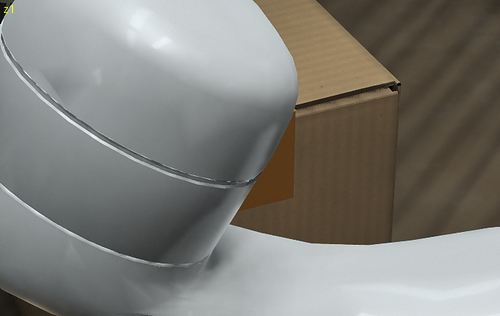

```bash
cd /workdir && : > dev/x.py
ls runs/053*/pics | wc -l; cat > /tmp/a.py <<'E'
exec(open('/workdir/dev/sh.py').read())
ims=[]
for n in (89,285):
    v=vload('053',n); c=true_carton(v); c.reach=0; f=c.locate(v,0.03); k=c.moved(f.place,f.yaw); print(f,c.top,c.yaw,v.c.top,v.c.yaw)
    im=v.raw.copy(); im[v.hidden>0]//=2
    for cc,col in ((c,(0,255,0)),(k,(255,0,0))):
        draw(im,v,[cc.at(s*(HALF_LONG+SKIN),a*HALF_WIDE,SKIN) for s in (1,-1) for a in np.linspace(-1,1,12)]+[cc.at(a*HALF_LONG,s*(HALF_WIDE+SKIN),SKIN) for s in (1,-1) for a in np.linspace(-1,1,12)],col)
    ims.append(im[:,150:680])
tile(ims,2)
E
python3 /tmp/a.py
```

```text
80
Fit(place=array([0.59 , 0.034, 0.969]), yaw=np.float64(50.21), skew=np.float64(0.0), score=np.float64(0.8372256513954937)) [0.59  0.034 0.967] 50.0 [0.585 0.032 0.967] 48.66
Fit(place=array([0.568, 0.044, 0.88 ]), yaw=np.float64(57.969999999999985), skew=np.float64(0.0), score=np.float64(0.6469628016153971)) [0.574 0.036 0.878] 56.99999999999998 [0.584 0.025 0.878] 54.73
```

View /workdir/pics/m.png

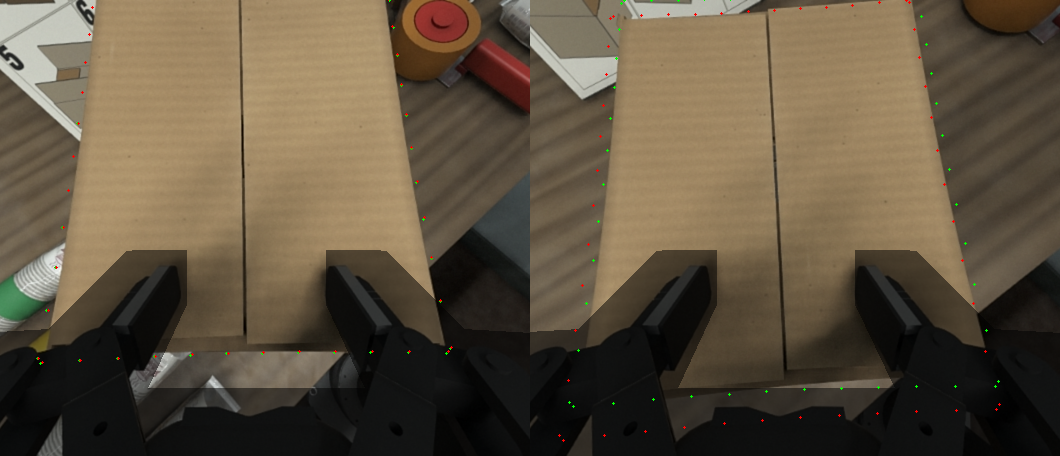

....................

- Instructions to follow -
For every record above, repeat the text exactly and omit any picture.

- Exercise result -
```bash
cd /workdir && : > dev/x.py
ls runs/053*/pics | wc -l; cat > /tmp/a.py <<'E'
exec(open('/workdir/dev/sh.py').read())
ims=[]
for n in (89,285):
    v=vload('053',n); c=true_carton(v); c.reach=0; f=c.locate(v,0.03); k=c.moved(f.place,f.yaw); print(f,c.top,c.yaw,v.c.top,v.c.yaw)
    im=v.raw.copy(); im[v.hidden>0]//=2
    for cc,col in ((c,(0,255,0)),(k,(255,0,0))):
        draw(im,v,[cc.at(s*(HALF_LONG+SKIN),a*HALF_WIDE,SKIN) for s in (1,-1) for a in np.linspace(-1,1,12)]+[cc.at(a*HALF_LONG,s*(HALF_WIDE+SKIN),SKIN) for s in (1,-1) for a in np.linspace(-1,1,12)],col)
    ims.append(im[:,150:680])
tile(ims,2)
E
python3 /tmp/a.py
```

```text
80
Fit(place=array([0.59 , 0.034, 0.969]), yaw=np.float64(50.21), skew=np.float64(0.0), score=np.float64(0.8372256513954937)) [0.59  0.034 0.967] 50.0 [0.585 0.032 0.967] 48.66
Fit(place=array([0.568, 0.044, 0.88 ]), yaw=np.float64(57.969999999999985), skew=np.float64(0.0), score=np.float64(0.6469628016153971)) [0.574 0.036 0.878] 56.99999999999998 [0.584 0.025 0.878] 54.73
```

View /workdir/pics/m.png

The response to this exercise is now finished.